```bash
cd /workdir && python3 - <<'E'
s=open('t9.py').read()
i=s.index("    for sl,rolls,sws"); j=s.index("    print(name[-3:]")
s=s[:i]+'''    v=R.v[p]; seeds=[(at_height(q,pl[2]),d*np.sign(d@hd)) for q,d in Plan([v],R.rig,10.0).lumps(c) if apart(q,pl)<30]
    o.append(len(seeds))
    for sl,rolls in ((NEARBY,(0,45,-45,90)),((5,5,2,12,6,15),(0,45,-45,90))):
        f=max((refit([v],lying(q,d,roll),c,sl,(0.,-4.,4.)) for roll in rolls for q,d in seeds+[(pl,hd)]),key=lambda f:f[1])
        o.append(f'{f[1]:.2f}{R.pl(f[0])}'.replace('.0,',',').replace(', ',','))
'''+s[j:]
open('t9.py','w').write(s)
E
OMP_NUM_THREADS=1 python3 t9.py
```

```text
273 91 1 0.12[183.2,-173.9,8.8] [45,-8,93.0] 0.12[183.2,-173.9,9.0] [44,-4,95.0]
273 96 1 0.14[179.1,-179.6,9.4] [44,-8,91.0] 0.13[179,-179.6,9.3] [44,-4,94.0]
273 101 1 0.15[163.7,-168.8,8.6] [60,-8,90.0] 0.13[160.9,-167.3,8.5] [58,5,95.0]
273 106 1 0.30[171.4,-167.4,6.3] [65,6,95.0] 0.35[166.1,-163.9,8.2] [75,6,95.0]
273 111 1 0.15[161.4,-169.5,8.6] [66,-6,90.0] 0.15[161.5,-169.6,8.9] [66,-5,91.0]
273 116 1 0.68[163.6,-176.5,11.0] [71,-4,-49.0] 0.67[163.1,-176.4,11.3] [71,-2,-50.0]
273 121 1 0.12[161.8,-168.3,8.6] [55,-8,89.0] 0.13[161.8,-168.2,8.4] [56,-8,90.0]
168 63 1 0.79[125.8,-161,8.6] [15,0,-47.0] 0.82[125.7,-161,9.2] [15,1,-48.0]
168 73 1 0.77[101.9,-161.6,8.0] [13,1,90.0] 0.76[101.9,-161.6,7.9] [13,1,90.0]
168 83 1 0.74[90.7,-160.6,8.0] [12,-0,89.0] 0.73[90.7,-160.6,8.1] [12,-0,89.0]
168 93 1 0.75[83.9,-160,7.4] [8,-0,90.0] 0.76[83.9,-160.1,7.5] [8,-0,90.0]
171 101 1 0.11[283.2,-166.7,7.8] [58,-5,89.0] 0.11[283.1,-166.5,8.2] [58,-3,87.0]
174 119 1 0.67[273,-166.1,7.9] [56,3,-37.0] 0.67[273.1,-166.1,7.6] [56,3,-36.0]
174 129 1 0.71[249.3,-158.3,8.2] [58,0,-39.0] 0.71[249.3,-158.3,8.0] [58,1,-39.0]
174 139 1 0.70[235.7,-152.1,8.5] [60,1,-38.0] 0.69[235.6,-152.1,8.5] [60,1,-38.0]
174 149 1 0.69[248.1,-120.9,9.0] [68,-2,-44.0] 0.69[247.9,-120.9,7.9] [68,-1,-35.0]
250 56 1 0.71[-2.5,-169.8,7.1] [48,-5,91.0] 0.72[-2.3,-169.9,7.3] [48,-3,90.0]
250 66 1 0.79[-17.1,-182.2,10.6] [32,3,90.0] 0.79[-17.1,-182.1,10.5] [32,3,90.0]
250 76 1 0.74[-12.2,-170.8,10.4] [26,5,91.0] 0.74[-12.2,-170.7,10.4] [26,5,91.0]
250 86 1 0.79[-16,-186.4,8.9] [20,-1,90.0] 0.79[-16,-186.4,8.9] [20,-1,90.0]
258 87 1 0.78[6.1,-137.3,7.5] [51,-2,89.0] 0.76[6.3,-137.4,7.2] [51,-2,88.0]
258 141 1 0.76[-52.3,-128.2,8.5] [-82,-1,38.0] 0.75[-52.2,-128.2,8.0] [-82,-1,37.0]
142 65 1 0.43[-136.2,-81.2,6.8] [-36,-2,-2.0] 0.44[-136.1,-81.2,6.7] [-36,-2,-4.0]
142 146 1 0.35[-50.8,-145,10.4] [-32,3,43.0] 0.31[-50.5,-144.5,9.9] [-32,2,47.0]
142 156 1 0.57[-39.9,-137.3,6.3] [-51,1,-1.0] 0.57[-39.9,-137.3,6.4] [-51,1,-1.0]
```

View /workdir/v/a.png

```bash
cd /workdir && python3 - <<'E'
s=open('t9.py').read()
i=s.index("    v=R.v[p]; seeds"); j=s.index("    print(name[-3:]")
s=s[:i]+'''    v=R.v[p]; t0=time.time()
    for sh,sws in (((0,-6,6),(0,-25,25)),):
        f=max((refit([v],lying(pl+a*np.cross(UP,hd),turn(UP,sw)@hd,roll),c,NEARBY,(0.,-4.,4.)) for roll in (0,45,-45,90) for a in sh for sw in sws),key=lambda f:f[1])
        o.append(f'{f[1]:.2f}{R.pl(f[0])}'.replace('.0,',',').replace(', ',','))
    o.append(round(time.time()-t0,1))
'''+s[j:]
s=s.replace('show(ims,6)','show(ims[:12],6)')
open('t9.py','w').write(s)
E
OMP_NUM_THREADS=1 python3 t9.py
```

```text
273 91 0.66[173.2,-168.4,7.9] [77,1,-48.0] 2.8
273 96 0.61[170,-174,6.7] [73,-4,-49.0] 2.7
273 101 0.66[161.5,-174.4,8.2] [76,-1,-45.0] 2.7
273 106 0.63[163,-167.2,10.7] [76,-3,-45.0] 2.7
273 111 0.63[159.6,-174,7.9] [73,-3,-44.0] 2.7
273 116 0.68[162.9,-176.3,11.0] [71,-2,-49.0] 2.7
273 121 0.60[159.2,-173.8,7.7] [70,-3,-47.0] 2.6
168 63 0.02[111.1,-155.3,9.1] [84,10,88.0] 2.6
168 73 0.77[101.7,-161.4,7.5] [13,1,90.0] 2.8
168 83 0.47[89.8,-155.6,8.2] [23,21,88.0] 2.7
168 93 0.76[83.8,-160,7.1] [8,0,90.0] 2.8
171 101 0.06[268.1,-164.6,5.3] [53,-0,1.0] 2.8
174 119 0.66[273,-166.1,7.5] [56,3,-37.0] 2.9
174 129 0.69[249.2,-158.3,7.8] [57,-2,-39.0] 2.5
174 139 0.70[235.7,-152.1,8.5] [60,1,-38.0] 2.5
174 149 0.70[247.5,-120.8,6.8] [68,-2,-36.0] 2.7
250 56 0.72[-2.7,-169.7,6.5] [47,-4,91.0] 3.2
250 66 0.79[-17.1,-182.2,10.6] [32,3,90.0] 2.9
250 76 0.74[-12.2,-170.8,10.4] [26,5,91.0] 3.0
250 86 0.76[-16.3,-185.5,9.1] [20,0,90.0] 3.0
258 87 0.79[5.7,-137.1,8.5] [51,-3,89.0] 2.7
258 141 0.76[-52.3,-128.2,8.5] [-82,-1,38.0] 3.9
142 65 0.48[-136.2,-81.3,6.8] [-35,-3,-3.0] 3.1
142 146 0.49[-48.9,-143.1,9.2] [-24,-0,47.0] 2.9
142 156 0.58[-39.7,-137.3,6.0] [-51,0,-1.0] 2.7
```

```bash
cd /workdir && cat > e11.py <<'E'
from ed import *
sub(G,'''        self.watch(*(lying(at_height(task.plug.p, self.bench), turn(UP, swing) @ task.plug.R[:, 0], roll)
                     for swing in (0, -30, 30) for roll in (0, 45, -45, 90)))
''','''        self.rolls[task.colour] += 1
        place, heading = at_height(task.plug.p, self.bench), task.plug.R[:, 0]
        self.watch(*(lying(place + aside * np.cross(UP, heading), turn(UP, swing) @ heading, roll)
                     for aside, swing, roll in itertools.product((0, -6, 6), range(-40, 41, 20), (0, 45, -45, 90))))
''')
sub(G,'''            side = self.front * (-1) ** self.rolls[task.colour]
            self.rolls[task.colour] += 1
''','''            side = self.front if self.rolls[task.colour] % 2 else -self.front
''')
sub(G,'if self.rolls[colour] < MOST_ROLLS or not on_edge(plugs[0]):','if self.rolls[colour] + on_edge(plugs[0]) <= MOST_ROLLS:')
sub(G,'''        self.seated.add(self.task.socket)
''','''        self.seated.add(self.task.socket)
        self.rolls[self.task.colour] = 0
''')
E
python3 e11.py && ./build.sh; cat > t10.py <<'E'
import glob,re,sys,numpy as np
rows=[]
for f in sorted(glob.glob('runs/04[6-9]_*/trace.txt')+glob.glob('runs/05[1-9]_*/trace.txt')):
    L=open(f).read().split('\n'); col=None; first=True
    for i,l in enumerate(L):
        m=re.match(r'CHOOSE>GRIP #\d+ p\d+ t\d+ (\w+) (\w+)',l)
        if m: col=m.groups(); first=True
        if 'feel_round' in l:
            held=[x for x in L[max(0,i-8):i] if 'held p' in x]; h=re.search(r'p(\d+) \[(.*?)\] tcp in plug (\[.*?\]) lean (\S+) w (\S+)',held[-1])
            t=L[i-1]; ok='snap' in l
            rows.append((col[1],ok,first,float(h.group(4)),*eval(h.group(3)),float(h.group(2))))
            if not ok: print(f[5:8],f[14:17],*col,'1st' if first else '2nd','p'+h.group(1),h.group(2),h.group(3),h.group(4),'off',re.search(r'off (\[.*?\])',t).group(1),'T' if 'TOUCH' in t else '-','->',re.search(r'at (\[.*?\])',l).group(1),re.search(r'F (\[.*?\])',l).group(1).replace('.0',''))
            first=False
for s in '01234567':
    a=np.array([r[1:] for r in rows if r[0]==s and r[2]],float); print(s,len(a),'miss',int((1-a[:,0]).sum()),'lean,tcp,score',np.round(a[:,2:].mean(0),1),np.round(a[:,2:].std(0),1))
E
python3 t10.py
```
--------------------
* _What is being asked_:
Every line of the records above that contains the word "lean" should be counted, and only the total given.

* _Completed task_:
2